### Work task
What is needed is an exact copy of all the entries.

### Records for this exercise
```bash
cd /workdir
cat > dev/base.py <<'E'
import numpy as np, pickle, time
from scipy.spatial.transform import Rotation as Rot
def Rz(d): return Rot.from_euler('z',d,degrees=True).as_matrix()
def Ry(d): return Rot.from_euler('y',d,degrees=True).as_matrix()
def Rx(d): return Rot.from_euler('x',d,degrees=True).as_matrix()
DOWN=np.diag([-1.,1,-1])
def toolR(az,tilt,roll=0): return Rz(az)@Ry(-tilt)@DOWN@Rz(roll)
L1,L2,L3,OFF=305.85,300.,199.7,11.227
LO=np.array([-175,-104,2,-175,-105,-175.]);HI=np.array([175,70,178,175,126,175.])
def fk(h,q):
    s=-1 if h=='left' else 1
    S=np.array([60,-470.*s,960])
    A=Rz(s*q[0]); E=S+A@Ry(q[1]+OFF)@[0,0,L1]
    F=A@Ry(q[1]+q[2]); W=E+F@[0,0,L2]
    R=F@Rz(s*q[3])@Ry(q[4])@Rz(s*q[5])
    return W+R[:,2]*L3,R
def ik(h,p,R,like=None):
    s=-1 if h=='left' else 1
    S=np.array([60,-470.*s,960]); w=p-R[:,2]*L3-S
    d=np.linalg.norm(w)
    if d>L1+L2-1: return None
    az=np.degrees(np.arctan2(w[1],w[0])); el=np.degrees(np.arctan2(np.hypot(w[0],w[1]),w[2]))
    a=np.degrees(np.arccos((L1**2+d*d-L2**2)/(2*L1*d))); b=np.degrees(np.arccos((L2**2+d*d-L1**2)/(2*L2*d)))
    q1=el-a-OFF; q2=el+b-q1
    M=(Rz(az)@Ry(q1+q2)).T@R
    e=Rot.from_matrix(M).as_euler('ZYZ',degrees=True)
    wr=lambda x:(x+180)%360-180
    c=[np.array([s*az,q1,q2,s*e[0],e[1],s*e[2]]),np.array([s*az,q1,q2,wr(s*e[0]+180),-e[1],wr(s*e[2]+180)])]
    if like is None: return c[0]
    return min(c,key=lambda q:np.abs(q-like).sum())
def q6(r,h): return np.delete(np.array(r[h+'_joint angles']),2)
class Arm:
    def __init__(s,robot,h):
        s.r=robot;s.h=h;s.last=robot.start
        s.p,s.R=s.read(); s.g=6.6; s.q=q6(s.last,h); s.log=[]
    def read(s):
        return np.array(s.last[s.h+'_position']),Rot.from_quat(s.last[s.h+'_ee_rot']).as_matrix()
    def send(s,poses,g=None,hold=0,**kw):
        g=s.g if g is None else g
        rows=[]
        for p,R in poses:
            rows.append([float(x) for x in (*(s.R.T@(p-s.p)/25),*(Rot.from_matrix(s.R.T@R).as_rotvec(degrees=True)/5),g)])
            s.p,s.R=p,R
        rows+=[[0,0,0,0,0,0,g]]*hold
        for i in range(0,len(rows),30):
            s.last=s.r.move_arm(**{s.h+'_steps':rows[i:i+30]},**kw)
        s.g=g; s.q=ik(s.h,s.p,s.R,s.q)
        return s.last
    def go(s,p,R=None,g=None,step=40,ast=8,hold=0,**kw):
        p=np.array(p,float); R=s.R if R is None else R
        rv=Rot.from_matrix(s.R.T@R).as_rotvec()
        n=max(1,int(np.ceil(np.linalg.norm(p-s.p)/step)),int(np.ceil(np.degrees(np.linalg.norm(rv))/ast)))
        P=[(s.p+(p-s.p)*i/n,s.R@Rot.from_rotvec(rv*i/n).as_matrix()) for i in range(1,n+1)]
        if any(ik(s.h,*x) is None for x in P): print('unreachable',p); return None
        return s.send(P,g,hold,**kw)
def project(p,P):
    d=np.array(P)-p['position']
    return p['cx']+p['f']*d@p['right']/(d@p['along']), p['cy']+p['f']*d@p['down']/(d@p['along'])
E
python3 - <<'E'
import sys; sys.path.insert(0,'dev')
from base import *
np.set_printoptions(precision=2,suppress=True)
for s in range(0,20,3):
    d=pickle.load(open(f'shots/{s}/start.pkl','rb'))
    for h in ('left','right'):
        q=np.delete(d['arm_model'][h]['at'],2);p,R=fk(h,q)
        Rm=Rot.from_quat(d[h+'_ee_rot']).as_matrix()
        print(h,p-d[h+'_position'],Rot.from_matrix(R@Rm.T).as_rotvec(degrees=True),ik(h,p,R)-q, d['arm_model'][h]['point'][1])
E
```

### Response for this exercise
```bash
cd /workdir
cat > dev/base.py <<'E'
import numpy as np, pickle, time
from scipy.spatial.transform import Rotation as Rot
def Rz(d): return Rot.from_euler('z',d,degrees=True).as_matrix()
def Ry(d): return Rot.from_euler('y',d,degrees=True).as_matrix()
def Rx(d): return Rot.from_euler('x',d,degrees=True).as_matrix()
DOWN=np.diag([-1.,1,-1])
def toolR(az,tilt,roll=0): return Rz(az)@Ry(-tilt)@DOWN@Rz(roll)
L1,L2,L3,OFF=305.85,300.,199.7,11.227
LO=np.array([-175,-104,2,-175,-105,-175.]);HI=np.array([175,70,178,175,126,175.])
def fk(h,q):
    s=-1 if h=='left' else 1
    S=np.array([60,-470.*s,960])
    A=Rz(s*q[0]); E=S+A@Ry(q[1]+OFF)@[0,0,L1]
    F=A@Ry(q[1]+q[2]); W=E+F@[0,0,L2]
    R=F@Rz(s*q[3])@Ry(q[4])@Rz(s*q[5])
    return W+R[:,2]*L3,R
def ik(h,p,R,like=None):
    s=-1 if h=='left' else 1
    S=np.array([60,-470.*s,960]); w=p-R[:,2]*L3-S
    d=np.linalg.norm(w)
    if d>L1+L2-1: return None
    az=np.degrees(np.arctan2(w[1],w[0])); el=np.degrees(np.arctan2(np.hypot(w[0],w[1]),w[2]))
    a=np.degrees(np.arccos((L1**2+d*d-L2**2)/(2*L1*d))); b=np.degrees(np.arccos((L2**2+d*d-L1**2)/(2*L2*d)))
    q1=el-a-OFF; q2=el+b-q1
    M=(Rz(az)@Ry(q1+q2)).T@R
    e=Rot.from_matrix(M).as_euler('ZYZ',degrees=True)
    wr=lambda x:(x+180)%360-180
    c=[np.array([s*az,q1,q2,s*e[0],e[1],s*e[2]]),np.array([s*az,q1,q2,wr(s*e[0]+180),-e[1],wr(s*e[2]+180)])]
    if like is None: return c[0]
    return min(c,key=lambda q:np.abs(q-like).sum())
def q6(r,h): return np.delete(np.array(r[h+'_joint angles']),2)
class Arm:
    def __init__(s,robot,h):
        s.r=robot;s.h=h;s.last=robot.start
        s.p,s.R=s.read(); s.g=6.6; s.q=q6(s.last,h); s.log=[]
    def read(s):
        return np.array(s.last[s.h+'_position']),Rot.from_quat(s.last[s.h+'_ee_rot']).as_matrix()
    def send(s,poses,g=None,hold=0,**kw):
        g=s.g if g is None else g
        rows=[]
        for p,R in poses:
            rows.append([float(x) for x in (*(s.R.T@(p-s.p)/25),*(Rot.from_matrix(s.R.T@R).as_rotvec(degrees=True)/5),g)])
            s.p,s.R=p,R
        rows+=[[0,0,0,0,0,0,g]]*hold
        for i in range(0,len(rows),30):
            s.last=s.r.move_arm(**{s.h+'_steps':rows[i:i+30]},**kw)
        s.g=g; s.q=ik(s.h,s.p,s.R,s.q)
        return s.last
    def go(s,p,R=None,g=None,step=40,ast=8,hold=0,**kw):
        p=np.array(p,float); R=s.R if R is None else R
        rv=Rot.from_matrix(s.R.T@R).as_rotvec()
        n=max(1,int(np.ceil(np.linalg.norm(p-s.p)/step)),int(np.ceil(np.degrees(np.linalg.norm(rv))/ast)))
        P=[(s.p+(p-s.p)*i/n,s.R@Rot.from_rotvec(rv*i/n).as_matrix()) for i in range(1,n+1)]
        if any(ik(s.h,*x) is None for x in P): print('unreachable',p); return None
        return s.send(P,g,hold,**kw)
def project(p,P):
    d=np.array(P)-p['position']
    return p['cx']+p['f']*d@p['right']/(d@p['along']), p['cy']+p['f']*d@p['down']/(d@p['along'])
E
python3 - <<'E'
import sys; sys.path.insert(0,'dev')
from base import *
np.set_printoptions(precision=2,suppress=True)
for s in range(0,20,3):
    d=pickle.load(open(f'shots/{s}/start.pkl','rb'))
    for h in ('left','right'):
        q=np.delete(d['arm_model'][h]['at'],2);p,R=fk(h,q)
        Rm=Rot.from_quat(d[h+'_ee_rot']).as_matrix()
        print(h,p-d[h+'_position'],Rot.from_matrix(R@Rm.T).as_rotvec(degrees=True),ik(h,p,R)-q, d['arm_model'][h]['point'][1])
E
```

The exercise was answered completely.